Üçüncü bir kesim, salgın malgın gibi kâfir uydurmalarına kulak asmayıp derdi veren yüce yaratıcının elbet devasını da vereceğine inanarak cumalara, cenazelere, taziyelere, düğünlere, asker uğurlamalarına aralıksız devam ediyor.

Daha fazla saymayalım. Ama bu üç kümedeki özellikleri değişen oranlarda bir araya getiren kesimlerin de var olduğu her günkü gözlemlerle saptanabiliyor.

Egemenler için bu durumlardaki kalabalıklarla mı başa çıkmak kolaydır, bu tür çaresizlikleri ellerinin tersiyle itip bir araya gelmeye, hep birlikte akıl erdirip hep birlikte mücadele etmeye yatkın insan topluluklarıyla mı? Bu sorunun yanıtı apaçıktır.

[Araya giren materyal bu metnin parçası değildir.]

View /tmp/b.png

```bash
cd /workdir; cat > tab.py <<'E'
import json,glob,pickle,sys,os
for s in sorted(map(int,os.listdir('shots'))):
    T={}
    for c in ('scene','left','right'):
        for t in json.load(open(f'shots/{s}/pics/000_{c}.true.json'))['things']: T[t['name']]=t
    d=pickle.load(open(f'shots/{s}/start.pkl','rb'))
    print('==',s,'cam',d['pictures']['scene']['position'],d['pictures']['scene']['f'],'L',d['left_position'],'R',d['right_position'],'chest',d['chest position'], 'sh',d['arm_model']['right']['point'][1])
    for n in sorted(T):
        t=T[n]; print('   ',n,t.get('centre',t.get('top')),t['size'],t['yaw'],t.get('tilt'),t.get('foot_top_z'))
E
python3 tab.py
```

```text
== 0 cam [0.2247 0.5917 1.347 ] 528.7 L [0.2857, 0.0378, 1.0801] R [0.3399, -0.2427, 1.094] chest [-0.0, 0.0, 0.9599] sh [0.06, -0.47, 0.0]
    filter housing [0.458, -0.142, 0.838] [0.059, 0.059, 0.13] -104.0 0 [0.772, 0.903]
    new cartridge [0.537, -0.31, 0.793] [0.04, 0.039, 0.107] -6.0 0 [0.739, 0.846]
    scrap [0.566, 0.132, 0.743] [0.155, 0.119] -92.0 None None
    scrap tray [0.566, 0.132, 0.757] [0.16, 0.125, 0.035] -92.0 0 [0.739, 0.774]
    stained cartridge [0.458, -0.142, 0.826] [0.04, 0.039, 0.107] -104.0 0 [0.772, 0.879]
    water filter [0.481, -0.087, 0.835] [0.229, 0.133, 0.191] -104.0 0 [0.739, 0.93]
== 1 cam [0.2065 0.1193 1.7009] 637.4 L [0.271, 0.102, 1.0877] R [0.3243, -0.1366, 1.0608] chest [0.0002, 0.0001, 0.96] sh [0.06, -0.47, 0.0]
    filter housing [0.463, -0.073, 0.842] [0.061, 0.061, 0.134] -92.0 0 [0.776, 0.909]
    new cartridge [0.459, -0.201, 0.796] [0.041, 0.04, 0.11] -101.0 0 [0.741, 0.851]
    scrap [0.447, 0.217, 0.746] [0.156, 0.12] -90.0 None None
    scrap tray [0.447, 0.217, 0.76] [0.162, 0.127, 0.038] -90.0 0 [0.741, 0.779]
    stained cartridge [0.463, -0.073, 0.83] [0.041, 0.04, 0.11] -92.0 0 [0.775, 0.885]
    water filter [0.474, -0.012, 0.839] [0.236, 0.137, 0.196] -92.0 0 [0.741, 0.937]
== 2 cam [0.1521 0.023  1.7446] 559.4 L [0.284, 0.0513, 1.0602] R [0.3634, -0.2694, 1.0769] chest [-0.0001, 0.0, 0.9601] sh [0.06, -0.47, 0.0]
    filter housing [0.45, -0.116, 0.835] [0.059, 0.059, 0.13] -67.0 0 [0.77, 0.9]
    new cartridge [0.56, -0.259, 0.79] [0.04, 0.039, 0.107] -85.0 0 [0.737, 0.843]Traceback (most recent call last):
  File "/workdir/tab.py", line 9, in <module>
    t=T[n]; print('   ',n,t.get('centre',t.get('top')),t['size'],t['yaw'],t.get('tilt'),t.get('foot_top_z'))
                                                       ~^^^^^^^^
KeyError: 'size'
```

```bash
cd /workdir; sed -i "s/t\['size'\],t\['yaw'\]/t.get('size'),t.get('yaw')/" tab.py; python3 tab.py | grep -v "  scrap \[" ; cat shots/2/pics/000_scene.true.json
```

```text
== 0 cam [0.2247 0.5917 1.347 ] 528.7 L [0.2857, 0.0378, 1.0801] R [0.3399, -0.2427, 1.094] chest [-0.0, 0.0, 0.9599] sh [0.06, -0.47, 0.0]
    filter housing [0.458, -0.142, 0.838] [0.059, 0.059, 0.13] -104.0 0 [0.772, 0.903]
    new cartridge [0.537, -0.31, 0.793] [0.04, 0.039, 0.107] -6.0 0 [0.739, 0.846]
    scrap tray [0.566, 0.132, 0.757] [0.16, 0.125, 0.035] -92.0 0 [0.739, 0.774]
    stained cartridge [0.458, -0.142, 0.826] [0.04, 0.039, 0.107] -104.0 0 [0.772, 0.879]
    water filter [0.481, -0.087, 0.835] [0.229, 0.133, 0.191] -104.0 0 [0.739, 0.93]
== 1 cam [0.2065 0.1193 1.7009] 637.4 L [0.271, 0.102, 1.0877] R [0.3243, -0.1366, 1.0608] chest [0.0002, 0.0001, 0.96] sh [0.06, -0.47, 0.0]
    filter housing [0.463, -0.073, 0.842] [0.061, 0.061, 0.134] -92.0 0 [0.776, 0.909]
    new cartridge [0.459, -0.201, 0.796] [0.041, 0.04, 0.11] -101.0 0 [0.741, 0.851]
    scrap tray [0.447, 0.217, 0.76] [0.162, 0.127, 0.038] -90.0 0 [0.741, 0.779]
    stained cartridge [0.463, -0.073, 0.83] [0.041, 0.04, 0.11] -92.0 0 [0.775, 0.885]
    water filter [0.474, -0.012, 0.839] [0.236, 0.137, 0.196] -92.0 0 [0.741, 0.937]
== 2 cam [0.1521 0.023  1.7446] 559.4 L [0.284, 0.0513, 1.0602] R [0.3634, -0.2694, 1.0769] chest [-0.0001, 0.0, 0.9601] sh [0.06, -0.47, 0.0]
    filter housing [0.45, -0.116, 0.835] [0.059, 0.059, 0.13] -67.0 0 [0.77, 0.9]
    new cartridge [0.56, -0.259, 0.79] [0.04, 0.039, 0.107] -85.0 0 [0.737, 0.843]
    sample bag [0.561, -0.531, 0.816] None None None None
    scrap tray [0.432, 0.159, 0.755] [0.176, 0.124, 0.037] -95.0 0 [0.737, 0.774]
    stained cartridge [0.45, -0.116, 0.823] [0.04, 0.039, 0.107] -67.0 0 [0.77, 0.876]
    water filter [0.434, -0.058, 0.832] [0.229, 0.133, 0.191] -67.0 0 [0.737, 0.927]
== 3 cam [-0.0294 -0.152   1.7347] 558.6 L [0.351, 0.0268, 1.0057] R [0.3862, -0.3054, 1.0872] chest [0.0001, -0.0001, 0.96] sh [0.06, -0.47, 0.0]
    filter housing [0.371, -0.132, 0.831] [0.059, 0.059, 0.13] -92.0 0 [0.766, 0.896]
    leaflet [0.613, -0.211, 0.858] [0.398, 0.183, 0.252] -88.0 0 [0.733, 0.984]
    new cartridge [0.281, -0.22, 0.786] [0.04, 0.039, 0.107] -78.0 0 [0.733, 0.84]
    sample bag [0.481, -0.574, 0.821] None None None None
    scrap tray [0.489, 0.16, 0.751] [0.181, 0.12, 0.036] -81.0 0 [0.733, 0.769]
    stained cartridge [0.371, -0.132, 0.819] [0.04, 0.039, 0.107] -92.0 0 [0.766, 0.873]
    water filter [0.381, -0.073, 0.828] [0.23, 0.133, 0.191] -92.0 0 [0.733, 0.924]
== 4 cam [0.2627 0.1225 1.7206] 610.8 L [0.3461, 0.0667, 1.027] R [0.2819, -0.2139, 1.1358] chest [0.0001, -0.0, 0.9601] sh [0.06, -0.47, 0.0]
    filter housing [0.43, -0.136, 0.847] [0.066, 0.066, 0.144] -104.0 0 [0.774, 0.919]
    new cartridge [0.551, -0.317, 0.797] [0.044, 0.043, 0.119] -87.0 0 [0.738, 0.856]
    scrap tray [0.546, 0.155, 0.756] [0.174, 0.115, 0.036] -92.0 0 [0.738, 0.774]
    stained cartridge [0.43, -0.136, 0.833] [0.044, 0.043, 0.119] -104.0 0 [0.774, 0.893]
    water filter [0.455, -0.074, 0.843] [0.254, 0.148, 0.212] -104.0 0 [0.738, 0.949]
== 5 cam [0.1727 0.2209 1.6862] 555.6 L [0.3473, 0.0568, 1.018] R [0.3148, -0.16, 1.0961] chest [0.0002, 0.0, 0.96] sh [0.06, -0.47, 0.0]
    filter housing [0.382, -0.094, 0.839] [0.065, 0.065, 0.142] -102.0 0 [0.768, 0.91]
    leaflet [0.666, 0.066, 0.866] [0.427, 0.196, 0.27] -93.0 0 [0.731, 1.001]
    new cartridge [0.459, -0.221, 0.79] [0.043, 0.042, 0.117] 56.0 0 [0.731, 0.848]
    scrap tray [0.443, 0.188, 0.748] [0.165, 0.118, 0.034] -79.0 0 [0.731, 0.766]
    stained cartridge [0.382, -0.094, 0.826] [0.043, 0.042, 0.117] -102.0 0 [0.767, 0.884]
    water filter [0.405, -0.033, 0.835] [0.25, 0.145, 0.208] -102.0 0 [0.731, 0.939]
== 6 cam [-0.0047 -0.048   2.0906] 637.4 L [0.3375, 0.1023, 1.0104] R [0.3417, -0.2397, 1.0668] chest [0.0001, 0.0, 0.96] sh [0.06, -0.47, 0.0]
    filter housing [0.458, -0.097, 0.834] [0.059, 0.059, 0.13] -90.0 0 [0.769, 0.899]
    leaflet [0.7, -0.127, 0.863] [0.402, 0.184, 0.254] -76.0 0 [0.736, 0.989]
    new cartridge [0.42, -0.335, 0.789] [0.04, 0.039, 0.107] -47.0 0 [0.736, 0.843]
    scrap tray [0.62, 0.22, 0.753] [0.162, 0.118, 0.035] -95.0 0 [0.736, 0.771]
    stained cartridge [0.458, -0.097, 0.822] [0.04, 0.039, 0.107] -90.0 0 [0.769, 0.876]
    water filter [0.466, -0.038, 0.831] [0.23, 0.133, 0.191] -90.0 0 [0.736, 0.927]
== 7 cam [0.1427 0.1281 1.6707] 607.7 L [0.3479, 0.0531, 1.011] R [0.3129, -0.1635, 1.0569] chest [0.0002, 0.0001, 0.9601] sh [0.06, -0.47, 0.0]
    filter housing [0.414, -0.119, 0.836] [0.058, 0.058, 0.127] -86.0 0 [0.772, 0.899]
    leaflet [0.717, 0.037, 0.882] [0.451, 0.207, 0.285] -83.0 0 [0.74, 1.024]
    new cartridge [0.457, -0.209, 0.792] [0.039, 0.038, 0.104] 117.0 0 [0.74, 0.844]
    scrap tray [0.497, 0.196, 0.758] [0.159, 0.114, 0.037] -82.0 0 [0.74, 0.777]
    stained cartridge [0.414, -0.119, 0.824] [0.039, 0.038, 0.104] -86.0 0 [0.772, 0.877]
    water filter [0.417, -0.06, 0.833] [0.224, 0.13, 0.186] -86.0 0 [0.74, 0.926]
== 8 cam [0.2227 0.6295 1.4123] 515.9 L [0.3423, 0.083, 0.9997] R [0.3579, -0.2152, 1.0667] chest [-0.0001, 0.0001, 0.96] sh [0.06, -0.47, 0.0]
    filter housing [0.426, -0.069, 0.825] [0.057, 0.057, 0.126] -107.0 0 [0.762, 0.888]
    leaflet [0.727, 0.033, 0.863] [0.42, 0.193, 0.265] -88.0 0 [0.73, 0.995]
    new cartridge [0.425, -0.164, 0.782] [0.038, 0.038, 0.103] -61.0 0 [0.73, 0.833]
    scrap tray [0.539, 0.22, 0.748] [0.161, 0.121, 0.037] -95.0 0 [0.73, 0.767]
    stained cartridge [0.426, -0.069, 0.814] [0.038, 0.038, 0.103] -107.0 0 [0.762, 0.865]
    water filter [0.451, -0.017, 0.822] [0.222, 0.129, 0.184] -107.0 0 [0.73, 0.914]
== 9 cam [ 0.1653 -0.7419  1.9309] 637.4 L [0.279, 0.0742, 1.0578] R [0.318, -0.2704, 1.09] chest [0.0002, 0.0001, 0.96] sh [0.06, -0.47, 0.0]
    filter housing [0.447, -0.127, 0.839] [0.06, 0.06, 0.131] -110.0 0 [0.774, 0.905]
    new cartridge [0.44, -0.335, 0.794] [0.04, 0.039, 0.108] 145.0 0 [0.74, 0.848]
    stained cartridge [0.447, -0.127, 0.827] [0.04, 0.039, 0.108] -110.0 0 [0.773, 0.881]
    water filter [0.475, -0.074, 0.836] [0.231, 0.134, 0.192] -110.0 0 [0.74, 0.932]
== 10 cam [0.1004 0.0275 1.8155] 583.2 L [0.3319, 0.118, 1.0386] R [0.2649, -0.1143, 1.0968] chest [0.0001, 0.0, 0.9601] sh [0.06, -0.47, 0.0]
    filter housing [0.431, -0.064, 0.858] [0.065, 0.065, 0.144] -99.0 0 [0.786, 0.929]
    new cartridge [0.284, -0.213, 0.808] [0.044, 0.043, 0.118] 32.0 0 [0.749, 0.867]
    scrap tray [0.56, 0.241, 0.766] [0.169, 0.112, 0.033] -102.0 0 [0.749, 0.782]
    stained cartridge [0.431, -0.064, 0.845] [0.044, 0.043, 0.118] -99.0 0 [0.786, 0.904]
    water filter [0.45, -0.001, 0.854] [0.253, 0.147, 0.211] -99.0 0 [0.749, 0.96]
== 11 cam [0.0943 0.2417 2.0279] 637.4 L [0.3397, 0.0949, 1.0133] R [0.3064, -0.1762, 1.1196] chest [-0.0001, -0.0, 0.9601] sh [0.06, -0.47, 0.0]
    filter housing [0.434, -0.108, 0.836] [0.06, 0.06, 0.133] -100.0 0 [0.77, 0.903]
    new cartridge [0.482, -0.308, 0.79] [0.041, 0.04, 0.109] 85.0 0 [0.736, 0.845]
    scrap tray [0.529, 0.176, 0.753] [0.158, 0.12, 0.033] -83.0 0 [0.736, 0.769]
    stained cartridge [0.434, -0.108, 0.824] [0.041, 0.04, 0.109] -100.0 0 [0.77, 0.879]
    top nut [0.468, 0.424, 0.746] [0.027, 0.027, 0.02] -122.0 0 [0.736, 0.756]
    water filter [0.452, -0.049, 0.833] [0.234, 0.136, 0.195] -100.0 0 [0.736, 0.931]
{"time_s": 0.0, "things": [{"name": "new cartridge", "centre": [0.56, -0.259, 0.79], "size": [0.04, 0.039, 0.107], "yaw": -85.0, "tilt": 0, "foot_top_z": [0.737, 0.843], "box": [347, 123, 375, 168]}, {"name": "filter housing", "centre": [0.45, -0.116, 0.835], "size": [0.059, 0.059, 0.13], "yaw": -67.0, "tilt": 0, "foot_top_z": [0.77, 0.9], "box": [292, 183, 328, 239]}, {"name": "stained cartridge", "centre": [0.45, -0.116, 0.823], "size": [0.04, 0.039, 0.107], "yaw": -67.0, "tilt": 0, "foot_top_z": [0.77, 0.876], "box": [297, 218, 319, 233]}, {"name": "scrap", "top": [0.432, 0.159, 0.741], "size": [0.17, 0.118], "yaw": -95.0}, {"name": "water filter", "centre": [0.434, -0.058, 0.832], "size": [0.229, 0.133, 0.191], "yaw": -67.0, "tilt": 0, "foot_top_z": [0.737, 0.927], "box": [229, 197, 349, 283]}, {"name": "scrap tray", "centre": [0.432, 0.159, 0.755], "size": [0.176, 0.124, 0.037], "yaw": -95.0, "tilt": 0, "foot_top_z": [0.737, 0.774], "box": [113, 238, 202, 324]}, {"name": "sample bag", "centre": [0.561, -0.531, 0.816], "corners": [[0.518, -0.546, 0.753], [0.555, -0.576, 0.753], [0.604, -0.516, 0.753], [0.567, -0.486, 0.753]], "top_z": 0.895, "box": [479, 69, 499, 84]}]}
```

O halde, çıkarını bilen kapitalistler ve adamları açısından bitse de kurtulsak yakınması yersizdir; onlara uygun düşen, hiç bitmese de böyle sündürüp götürebilsek beklentisi olabilir. Yukarıdaki sorunun ikinci bölümündekilerin ise hayatın bir de salgın marifetiyle tutsak alınmasına boyun eğmemeleri gerekiyor.